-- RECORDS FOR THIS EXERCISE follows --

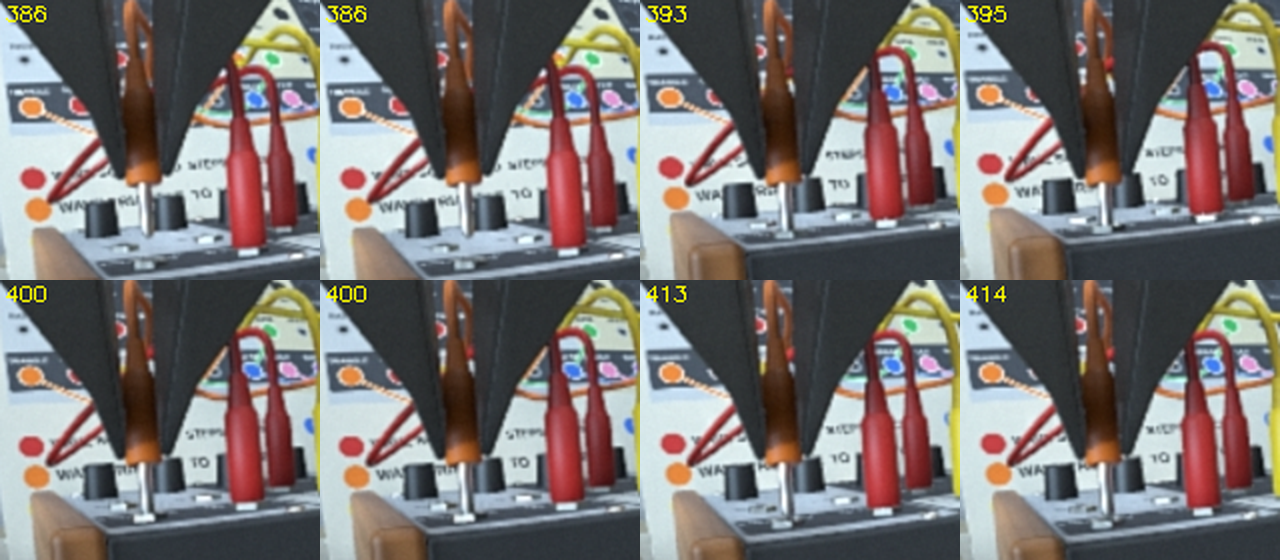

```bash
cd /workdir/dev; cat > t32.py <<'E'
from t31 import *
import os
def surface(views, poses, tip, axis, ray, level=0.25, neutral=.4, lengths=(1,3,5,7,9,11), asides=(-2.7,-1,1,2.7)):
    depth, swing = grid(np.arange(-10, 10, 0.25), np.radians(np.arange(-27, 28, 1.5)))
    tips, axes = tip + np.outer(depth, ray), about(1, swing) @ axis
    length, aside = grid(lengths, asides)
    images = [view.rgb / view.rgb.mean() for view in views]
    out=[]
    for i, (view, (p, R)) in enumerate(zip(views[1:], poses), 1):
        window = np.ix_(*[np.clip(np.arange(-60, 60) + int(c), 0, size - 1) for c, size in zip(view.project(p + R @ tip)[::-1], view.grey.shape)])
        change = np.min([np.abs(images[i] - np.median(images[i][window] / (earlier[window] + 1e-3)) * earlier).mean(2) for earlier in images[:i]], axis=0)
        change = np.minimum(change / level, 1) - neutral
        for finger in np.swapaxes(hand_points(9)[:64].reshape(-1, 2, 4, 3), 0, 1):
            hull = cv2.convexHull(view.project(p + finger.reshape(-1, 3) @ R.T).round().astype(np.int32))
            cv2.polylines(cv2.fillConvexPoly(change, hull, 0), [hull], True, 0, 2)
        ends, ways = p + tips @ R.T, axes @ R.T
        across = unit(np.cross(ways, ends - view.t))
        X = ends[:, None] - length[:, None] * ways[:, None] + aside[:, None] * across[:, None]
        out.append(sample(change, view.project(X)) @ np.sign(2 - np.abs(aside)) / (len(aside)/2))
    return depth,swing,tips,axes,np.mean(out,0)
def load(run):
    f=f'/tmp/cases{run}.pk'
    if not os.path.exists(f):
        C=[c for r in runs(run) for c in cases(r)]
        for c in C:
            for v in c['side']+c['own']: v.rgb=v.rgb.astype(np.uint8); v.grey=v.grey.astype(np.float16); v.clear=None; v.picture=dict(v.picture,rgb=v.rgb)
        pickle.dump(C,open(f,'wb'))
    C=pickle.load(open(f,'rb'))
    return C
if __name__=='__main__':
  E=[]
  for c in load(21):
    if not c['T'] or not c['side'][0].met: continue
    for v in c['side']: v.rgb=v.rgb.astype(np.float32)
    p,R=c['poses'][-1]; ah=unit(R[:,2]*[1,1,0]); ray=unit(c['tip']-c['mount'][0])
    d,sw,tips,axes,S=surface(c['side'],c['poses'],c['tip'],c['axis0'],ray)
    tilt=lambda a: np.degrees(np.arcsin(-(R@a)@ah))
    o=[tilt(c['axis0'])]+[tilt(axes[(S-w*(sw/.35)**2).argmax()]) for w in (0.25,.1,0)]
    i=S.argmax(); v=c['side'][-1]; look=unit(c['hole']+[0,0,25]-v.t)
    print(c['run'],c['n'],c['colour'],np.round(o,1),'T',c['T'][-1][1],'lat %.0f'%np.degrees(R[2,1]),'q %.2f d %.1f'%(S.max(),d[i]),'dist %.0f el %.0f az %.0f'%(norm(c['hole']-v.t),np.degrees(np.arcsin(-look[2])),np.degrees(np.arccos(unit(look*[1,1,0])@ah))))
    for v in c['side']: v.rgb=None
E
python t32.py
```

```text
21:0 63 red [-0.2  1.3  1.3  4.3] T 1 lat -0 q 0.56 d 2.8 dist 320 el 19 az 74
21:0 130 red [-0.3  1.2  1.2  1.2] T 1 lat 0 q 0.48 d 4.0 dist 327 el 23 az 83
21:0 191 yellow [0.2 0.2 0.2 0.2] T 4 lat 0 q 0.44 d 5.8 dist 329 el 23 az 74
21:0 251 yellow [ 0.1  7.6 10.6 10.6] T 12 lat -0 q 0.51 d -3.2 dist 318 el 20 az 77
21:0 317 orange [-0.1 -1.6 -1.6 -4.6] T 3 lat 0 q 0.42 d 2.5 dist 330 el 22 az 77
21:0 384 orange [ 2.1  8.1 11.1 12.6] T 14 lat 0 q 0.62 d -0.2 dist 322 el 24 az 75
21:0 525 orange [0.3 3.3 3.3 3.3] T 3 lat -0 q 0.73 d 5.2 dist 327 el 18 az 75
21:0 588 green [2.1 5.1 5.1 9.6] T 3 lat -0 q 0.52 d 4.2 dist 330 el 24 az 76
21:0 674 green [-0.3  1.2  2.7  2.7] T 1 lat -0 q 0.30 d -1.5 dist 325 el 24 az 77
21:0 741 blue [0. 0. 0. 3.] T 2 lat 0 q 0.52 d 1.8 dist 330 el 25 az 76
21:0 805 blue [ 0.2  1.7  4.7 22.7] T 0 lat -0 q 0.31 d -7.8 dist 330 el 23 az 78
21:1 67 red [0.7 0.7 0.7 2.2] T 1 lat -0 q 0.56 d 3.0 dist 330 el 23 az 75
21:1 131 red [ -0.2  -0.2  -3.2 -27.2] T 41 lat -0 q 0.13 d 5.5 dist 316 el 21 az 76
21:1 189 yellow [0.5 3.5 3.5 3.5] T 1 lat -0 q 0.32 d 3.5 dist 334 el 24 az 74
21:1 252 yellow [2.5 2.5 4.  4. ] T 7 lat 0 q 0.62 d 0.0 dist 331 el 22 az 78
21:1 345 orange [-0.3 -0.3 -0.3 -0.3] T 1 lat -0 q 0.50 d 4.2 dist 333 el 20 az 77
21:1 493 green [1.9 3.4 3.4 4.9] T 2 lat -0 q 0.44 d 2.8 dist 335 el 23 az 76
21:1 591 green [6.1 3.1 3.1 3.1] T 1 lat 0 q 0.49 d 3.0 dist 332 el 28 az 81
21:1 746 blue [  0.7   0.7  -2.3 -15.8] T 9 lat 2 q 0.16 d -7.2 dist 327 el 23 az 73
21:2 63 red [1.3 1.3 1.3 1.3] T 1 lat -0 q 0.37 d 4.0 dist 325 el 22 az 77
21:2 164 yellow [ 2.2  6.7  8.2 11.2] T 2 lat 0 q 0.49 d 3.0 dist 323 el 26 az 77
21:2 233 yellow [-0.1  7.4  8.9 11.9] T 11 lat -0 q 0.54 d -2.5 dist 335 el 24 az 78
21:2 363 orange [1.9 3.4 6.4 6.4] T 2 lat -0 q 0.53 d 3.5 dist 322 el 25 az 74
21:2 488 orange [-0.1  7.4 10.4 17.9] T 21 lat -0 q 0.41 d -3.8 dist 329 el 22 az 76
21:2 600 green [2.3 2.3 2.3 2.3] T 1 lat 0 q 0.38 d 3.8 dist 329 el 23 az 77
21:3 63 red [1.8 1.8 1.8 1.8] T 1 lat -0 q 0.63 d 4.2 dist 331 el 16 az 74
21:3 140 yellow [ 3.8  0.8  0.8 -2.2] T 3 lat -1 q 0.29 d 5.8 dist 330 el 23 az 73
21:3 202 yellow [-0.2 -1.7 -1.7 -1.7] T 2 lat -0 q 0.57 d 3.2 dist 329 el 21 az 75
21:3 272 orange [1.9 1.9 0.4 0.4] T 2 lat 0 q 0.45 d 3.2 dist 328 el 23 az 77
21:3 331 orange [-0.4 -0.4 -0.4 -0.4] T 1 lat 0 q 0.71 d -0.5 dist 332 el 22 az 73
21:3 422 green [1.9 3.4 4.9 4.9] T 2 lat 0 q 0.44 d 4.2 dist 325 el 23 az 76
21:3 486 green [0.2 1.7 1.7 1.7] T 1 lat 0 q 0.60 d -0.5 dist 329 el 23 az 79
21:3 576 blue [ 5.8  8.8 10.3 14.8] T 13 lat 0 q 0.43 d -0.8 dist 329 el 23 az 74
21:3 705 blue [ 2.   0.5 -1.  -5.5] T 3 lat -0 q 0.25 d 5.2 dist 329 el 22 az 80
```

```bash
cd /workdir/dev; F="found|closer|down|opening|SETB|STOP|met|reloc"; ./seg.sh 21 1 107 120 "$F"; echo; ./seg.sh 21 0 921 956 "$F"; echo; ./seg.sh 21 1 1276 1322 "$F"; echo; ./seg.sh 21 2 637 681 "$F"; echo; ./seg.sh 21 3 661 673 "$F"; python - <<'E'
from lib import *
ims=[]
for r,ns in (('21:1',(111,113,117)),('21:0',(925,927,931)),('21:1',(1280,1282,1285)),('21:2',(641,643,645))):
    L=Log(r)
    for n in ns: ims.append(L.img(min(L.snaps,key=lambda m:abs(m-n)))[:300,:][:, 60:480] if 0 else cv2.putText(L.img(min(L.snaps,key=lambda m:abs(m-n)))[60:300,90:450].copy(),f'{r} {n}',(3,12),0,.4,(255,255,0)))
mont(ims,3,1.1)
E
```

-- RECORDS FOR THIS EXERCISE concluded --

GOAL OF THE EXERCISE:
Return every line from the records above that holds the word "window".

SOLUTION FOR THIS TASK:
        window = np.ix_(*[np.clip(np.arange(-60, 60) + int(c), 0, size - 1) for c, size in zip(view.project(p + R @ tip)[::-1], view.grey.shape)])
        change = np.min([np.abs(images[i] - np.median(images[i][window] / (earlier[window] + 1e-3)) * earlier).mean(2) for earlier in images[:i]], axis=0)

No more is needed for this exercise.